A Map to Health, Happiness and Long Life

Michael Diamond (r.), here with other members of Northwestern's McCormick faculty, works hard to develop methods of ensuring the health of people at home and around the world.

Michael Diamond’s healthcare debate is a lot simpler than the one in Washington. For him, it boils down to one main question: how do we get available services to people right here at home?

“One of the biggest problems in Chicago is the tremendous disparity in health, not only in terms of outcomes, but also in terms of access,” said Diamond, who is an adjunct professor of biomedical engineering at Northwestern University. His solution to the access problem?

Community health asset mapping.

Though it might sound like jargon, this is actually a simple term: locating and recording the sum total of a community’s health resources.

“It’s not clear where people can go to access their health information,” Diamond said. Many people, especially those of lower socioeconomic status, are not only unsure about where to go on a cash basis or to use Medicaid: they are unsure about where to go at all.

Asset mapping has the potential to provide that information by putting it into a single, accessible database, available to all users.
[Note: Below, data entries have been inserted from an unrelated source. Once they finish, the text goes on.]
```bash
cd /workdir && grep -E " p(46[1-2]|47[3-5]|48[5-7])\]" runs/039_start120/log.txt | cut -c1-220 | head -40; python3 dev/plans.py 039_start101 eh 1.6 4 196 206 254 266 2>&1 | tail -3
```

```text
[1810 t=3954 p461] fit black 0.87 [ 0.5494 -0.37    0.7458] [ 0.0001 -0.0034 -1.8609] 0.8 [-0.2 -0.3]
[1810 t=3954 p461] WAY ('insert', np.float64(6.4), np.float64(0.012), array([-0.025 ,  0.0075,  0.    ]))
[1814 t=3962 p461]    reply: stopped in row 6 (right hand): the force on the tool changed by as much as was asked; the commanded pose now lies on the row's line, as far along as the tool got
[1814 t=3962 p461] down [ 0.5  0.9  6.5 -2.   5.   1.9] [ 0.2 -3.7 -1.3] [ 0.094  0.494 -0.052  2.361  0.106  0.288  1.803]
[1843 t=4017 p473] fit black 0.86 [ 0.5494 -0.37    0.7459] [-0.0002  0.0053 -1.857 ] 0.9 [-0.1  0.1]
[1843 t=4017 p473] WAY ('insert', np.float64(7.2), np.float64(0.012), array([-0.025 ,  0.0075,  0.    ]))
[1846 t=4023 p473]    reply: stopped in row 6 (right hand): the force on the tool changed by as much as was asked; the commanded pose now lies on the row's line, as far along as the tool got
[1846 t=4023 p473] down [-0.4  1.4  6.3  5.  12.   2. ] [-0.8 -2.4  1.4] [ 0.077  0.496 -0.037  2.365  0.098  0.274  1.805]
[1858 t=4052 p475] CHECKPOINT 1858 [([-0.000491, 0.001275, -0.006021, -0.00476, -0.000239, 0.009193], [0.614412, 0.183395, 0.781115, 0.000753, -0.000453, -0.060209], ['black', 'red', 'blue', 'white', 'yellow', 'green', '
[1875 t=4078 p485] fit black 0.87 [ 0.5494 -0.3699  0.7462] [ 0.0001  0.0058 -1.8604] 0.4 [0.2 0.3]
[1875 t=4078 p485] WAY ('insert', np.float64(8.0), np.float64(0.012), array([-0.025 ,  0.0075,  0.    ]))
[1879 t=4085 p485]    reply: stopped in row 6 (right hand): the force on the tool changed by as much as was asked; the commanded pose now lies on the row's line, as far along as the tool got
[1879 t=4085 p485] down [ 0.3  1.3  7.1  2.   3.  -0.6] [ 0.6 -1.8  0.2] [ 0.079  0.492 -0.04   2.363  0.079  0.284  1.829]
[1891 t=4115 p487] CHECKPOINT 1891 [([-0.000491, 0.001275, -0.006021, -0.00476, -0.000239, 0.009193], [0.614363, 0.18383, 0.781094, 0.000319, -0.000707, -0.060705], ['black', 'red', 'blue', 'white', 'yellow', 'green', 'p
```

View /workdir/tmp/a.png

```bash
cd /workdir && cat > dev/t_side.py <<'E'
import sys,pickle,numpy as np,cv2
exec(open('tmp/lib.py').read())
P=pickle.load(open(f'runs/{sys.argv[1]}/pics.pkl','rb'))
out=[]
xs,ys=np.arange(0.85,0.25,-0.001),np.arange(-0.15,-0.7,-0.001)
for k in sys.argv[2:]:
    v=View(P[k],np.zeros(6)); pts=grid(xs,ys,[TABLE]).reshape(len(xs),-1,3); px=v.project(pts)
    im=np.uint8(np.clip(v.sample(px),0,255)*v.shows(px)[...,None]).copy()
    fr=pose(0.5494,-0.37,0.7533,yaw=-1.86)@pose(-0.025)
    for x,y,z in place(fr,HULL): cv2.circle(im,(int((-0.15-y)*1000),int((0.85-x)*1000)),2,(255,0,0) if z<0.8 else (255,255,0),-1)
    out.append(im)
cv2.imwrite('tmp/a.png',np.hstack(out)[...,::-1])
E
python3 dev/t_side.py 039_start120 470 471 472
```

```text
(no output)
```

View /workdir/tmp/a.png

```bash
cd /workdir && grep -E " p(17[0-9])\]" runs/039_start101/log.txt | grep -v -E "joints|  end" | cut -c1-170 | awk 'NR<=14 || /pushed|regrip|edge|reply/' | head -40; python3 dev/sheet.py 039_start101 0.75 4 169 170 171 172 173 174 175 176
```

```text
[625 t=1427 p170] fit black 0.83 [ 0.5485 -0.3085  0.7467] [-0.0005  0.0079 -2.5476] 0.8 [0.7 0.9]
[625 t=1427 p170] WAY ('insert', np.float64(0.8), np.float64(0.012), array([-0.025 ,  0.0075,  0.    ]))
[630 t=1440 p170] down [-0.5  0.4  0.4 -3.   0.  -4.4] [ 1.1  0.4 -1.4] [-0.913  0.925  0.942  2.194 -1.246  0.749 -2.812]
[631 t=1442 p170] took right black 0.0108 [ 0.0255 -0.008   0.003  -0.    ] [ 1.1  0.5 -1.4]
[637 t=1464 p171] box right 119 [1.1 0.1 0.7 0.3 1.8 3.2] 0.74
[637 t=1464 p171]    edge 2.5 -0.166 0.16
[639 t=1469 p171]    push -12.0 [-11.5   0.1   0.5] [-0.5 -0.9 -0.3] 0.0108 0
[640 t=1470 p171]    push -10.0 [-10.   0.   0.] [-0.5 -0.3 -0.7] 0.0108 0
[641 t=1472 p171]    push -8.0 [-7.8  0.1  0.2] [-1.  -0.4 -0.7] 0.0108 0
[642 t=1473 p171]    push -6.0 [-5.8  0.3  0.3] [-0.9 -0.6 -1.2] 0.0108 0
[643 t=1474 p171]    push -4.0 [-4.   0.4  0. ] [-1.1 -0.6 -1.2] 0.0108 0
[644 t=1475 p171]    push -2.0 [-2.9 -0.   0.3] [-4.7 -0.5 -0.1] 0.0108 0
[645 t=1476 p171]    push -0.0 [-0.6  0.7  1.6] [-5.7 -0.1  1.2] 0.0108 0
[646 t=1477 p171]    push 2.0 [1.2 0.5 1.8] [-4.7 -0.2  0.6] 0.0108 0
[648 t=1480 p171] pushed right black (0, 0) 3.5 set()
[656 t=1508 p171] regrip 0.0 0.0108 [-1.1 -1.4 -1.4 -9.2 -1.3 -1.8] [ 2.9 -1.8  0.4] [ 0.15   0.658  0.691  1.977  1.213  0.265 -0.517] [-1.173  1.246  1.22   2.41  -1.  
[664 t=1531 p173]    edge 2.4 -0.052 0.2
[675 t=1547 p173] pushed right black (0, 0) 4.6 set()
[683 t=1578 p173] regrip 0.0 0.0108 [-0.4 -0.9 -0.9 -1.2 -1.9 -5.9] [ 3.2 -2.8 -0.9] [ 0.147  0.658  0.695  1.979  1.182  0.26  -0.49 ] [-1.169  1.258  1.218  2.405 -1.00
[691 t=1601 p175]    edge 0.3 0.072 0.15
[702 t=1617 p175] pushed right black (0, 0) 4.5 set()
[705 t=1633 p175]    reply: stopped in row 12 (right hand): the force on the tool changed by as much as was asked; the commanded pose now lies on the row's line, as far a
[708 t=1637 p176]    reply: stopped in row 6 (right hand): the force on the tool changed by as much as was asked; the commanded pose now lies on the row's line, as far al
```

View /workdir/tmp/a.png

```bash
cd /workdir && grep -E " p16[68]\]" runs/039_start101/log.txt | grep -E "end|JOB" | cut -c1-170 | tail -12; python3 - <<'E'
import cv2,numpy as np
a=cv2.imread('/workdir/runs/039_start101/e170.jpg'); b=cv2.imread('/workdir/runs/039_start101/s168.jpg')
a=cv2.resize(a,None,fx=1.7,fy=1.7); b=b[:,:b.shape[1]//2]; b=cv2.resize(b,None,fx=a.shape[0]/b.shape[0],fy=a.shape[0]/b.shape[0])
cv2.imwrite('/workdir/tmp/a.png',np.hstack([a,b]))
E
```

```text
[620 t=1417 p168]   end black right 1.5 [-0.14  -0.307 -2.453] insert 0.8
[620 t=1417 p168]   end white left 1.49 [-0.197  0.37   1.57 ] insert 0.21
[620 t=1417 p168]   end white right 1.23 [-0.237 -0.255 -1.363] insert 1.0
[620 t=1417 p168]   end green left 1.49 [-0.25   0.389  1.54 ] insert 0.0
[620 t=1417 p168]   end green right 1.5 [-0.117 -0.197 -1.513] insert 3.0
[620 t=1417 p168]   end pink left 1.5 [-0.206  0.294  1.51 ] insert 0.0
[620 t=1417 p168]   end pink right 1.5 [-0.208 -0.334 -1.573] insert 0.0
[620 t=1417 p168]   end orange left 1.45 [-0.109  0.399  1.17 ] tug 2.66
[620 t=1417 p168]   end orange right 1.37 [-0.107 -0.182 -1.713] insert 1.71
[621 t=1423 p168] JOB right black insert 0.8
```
At least, that’s the goal.

Right now Diamond is focusing on two pilot areas in Chicago: Albany Park and Austin.

With Northwestern students’ help and the use of geo-coding, a process whereby he plugs address information into a database, Diamond is slowly but surely building a picture of the combined community resources in these neighborhoods.

Heather Polonsky, an incoming senior and Global Health minor at Northwestern, has been working with Diamond for two years now and has taken an active role in the project.

“It’s about raising awareness about resources that already exist rather than creating new resources,” said Polonsky, who worked in Albany Park to catalogue not only medical offices and hospitals but also grocery stores and pharmacies. Anything with bearing on community well being was recorded.

Polonsky also created a survey, to be distributed this fall at locations belonging to Healthy Albany Park, a community coalition. Its intention is to find out how community members use their services, satisfaction with those services, what they perceive as the most pressing issues in the neighborhood and how they meet a broad variety of health needs.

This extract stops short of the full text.